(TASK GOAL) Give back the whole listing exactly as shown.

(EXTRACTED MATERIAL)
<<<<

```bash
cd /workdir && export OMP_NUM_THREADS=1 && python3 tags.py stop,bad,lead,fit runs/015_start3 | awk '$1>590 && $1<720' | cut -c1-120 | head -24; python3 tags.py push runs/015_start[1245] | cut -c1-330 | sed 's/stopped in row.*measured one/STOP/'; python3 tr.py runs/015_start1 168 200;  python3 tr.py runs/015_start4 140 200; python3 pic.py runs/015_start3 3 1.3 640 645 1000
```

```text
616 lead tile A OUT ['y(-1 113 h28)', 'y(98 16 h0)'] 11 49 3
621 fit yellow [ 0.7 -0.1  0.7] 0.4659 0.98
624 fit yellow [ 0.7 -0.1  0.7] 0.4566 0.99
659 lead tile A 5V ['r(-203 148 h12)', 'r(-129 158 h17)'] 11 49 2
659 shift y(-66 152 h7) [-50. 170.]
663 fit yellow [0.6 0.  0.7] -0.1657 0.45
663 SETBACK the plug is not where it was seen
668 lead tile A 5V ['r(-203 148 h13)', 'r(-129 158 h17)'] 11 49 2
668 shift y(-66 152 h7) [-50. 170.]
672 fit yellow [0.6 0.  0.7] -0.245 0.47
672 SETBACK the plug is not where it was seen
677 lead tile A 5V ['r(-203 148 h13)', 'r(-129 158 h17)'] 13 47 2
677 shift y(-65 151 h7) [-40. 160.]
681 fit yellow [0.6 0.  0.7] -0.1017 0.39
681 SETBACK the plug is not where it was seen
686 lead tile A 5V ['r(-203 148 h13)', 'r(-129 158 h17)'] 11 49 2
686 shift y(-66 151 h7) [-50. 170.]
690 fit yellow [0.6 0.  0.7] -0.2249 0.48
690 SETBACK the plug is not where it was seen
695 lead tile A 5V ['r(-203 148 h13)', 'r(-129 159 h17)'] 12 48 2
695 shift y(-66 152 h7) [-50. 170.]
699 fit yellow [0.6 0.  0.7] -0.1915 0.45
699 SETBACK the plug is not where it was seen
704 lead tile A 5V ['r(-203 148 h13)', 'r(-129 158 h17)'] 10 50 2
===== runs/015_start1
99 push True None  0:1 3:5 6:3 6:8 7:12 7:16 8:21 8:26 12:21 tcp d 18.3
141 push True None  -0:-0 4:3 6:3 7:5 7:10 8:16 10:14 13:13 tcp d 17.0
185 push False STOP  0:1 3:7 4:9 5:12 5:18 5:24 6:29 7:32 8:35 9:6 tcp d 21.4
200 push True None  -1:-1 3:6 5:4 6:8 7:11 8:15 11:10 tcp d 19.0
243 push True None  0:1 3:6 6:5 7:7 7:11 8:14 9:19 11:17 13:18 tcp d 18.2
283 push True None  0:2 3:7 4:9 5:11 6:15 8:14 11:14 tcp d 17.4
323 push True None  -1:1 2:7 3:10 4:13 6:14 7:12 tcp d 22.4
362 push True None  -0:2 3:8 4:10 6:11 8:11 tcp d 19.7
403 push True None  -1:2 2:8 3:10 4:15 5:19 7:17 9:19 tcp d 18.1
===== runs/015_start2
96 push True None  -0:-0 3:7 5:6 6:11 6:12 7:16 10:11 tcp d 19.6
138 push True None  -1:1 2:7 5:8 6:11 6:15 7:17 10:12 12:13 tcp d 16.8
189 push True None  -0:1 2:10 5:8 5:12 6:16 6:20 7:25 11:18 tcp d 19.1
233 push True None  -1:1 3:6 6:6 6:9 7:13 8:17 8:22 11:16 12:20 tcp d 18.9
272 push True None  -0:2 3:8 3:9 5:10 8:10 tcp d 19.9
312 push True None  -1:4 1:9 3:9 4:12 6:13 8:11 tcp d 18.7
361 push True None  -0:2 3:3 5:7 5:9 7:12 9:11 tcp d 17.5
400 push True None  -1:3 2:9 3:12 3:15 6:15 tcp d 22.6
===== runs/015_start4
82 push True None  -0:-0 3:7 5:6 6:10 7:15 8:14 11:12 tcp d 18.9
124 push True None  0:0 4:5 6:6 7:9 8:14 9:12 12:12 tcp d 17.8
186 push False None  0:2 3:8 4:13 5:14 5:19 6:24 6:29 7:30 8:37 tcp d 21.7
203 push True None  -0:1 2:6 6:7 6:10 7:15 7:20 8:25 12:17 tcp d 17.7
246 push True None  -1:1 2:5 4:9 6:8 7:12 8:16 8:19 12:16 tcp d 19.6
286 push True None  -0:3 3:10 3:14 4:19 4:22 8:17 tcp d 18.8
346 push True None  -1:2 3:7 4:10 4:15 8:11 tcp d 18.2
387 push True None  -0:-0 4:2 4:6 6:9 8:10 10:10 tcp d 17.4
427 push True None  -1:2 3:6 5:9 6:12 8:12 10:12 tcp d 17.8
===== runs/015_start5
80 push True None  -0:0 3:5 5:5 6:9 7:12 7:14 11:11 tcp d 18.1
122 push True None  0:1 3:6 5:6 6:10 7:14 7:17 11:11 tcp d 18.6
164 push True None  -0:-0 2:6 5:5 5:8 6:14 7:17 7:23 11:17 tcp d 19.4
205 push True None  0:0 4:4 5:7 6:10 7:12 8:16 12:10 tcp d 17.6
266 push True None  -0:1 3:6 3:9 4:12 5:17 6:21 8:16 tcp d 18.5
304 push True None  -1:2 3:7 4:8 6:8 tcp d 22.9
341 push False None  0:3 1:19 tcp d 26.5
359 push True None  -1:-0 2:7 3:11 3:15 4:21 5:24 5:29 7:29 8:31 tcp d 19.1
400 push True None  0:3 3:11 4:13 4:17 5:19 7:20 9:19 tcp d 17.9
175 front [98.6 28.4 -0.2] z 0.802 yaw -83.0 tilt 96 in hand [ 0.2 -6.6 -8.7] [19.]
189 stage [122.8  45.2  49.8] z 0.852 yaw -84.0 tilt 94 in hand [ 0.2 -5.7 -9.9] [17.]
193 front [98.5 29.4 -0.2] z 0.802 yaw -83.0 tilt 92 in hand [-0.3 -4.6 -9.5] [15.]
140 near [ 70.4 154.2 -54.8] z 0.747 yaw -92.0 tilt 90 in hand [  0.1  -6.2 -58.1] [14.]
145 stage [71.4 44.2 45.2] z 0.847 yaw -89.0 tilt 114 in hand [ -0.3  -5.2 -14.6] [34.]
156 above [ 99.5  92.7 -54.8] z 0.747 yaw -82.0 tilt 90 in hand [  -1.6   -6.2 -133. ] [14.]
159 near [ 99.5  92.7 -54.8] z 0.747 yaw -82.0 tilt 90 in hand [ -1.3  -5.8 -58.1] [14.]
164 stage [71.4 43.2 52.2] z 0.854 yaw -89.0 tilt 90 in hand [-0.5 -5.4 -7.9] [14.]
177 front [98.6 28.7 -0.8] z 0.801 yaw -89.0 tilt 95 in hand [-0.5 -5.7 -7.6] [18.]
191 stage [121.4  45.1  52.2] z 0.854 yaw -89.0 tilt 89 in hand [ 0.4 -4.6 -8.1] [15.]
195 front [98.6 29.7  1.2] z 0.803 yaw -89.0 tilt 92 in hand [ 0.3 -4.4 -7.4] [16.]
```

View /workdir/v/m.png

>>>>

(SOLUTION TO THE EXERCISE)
```bash
cd /workdir && export OMP_NUM_THREADS=1 && python3 tags.py stop,bad,lead,fit runs/015_start3 | awk '$1>590 && $1<720' | cut -c1-120 | head -24; python3 tags.py push runs/015_start[1245] | cut -c1-330 | sed 's/stopped in row.*measured one/STOP/'; python3 tr.py runs/015_start1 168 200;  python3 tr.py runs/015_start4 140 200; python3 pic.py runs/015_start3 3 1.3 640 645 1000
```

```text
616 lead tile A OUT ['y(-1 113 h28)', 'y(98 16 h0)'] 11 49 3
621 fit yellow [ 0.7 -0.1  0.7] 0.4659 0.98
624 fit yellow [ 0.7 -0.1  0.7] 0.4566 0.99
659 lead tile A 5V ['r(-203 148 h12)', 'r(-129 158 h17)'] 11 49 2
659 shift y(-66 152 h7) [-50. 170.]
663 fit yellow [0.6 0.  0.7] -0.1657 0.45
663 SETBACK the plug is not where it was seen
668 lead tile A 5V ['r(-203 148 h13)', 'r(-129 158 h17)'] 11 49 2
668 shift y(-66 152 h7) [-50. 170.]
672 fit yellow [0.6 0.  0.7] -0.245 0.47
672 SETBACK the plug is not where it was seen
677 lead tile A 5V ['r(-203 148 h13)', 'r(-129 158 h17)'] 13 47 2
677 shift y(-65 151 h7) [-40. 160.]
681 fit yellow [0.6 0.  0.7] -0.1017 0.39
681 SETBACK the plug is not where it was seen
686 lead tile A 5V ['r(-203 148 h13)', 'r(-129 158 h17)'] 11 49 2
686 shift y(-66 151 h7) [-50. 170.]
690 fit yellow [0.6 0.  0.7] -0.2249 0.48
690 SETBACK the plug is not where it was seen
695 lead tile A 5V ['r(-203 148 h13)', 'r(-129 159 h17)'] 12 48 2
695 shift y(-66 152 h7) [-50. 170.]
699 fit yellow [0.6 0.  0.7] -0.1915 0.45
699 SETBACK the plug is not where it was seen
704 lead tile A 5V ['r(-203 148 h13)', 'r(-129 158 h17)'] 10 50 2
===== runs/015_start1
99 push True None  0:1 3:5 6:3 6:8 7:12 7:16 8:21 8:26 12:21 tcp d 18.3
141 push True None  -0:-0 4:3 6:3 7:5 7:10 8:16 10:14 13:13 tcp d 17.0
185 push False STOP  0:1 3:7 4:9 5:12 5:18 5:24 6:29 7:32 8:35 9:6 tcp d 21.4
200 push True None  -1:-1 3:6 5:4 6:8 7:11 8:15 11:10 tcp d 19.0
243 push True None  0:1 3:6 6:5 7:7 7:11 8:14 9:19 11:17 13:18 tcp d 18.2
283 push True None  0:2 3:7 4:9 5:11 6:15 8:14 11:14 tcp d 17.4
323 push True None  -1:1 2:7 3:10 4:13 6:14 7:12 tcp d 22.4
362 push True None  -0:2 3:8 4:10 6:11 8:11 tcp d 19.7
403 push True None  -1:2 2:8 3:10 4:15 5:19 7:17 9:19 tcp d 18.1
===== runs/015_start2
96 push True None  -0:-0 3:7 5:6 6:11 6:12 7:16 10:11 tcp d 19.6
138 push True None  -1:1 2:7 5:8 6:11 6:15 7:17 10:12 12:13 tcp d 16.8
189 push True None  -0:1 2:10 5:8 5:12 6:16 6:20 7:25 11:18 tcp d 19.1
233 push True None  -1:1 3:6 6:6 6:9 7:13 8:17 8:22 11:16 12:20 tcp d 18.9
272 push True None  -0:2 3:8 3:9 5:10 8:10 tcp d 19.9
312 push True None  -1:4 1:9 3:9 4:12 6:13 8:11 tcp d 18.7
361 push True None  -0:2 3:3 5:7 5:9 7:12 9:11 tcp d 17.5
400 push True None  -1:3 2:9 3:12 3:15 6:15 tcp d 22.6
===== runs/015_start4
82 push True None  -0:-0 3:7 5:6 6:10 7:15 8:14 11:12 tcp d 18.9
124 push True None  0:0 4:5 6:6 7:9 8:14 9:12 12:12 tcp d 17.8
186 push False None  0:2 3:8 4:13 5:14 5:19 6:24 6:29 7:30 8:37 tcp d 21.7
203 push True None  -0:1 2:6 6:7 6:10 7:15 7:20 8:25 12:17 tcp d 17.7
246 push True None  -1:1 2:5 4:9 6:8 7:12 8:16 8:19 12:16 tcp d 19.6
286 push True None  -0:3 3:10 3:14 4:19 4:22 8:17 tcp d 18.8
346 push True None  -1:2 3:7 4:10 4:15 8:11 tcp d 18.2
387 push True None  -0:-0 4:2 4:6 6:9 8:10 10:10 tcp d 17.4
427 push True None  -1:2 3:6 5:9 6:12 8:12 10:12 tcp d 17.8
===== runs/015_start5
80 push True None  -0:0 3:5 5:5 6:9 7:12 7:14 11:11 tcp d 18.1
122 push True None  0:1 3:6 5:6 6:10 7:14 7:17 11:11 tcp d 18.6
164 push True None  -0:-0 2:6 5:5 5:8 6:14 7:17 7:23 11:17 tcp d 19.4
205 push True None  0:0 4:4 5:7 6:10 7:12 8:16 12:10 tcp d 17.6
266 push True None  -0:1 3:6 3:9 4:12 5:17 6:21 8:16 tcp d 18.5
304 push True None  -1:2 3:7 4:8 6:8 tcp d 22.9
341 push False None  0:3 1:19 tcp d 26.5
359 push True None  -1:-0 2:7 3:11 3:15 4:21 5:24 5:29 7:29 8:31 tcp d 19.1
400 push True None  0:3 3:11 4:13 4:17 5:19 7:20 9:19 tcp d 17.9
175 front [98.6 28.4 -0.2] z 0.802 yaw -83.0 tilt 96 in hand [ 0.2 -6.6 -8.7] [19.]
189 stage [122.8  45.2  49.8] z 0.852 yaw -84.0 tilt 94 in hand [ 0.2 -5.7 -9.9] [17.]
193 front [98.5 29.4 -0.2] z 0.802 yaw -83.0 tilt 92 in hand [-0.3 -4.6 -9.5] [15.]
140 near [ 70.4 154.2 -54.8] z 0.747 yaw -92.0 tilt 90 in hand [  0.1  -6.2 -58.1] [14.]
145 stage [71.4 44.2 45.2] z 0.847 yaw -89.0 tilt 114 in hand [ -0.3  -5.2 -14.6] [34.]
156 above [ 99.5  92.7 -54.8] z 0.747 yaw -82.0 tilt 90 in hand [  -1.6   -6.2 -133. ] [14.]
159 near [ 99.5  92.7 -54.8] z 0.747 yaw -82.0 tilt 90 in hand [ -1.3  -5.8 -58.1] [14.]
164 stage [71.4 43.2 52.2] z 0.854 yaw -89.0 tilt 90 in hand [-0.5 -5.4 -7.9] [14.]
177 front [98.6 28.7 -0.8] z 0.801 yaw -89.0 tilt 95 in hand [-0.5 -5.7 -7.6] [18.]
191 stage [121.4  45.1  52.2] z 0.854 yaw -89.0 tilt 89 in hand [ 0.4 -4.6 -8.1] [15.]
195 front [98.6 29.7  1.2] z 0.803 yaw -89.0 tilt 92 in hand [ 0.3 -4.4 -7.4] [16.]
```

View /workdir/v/m.png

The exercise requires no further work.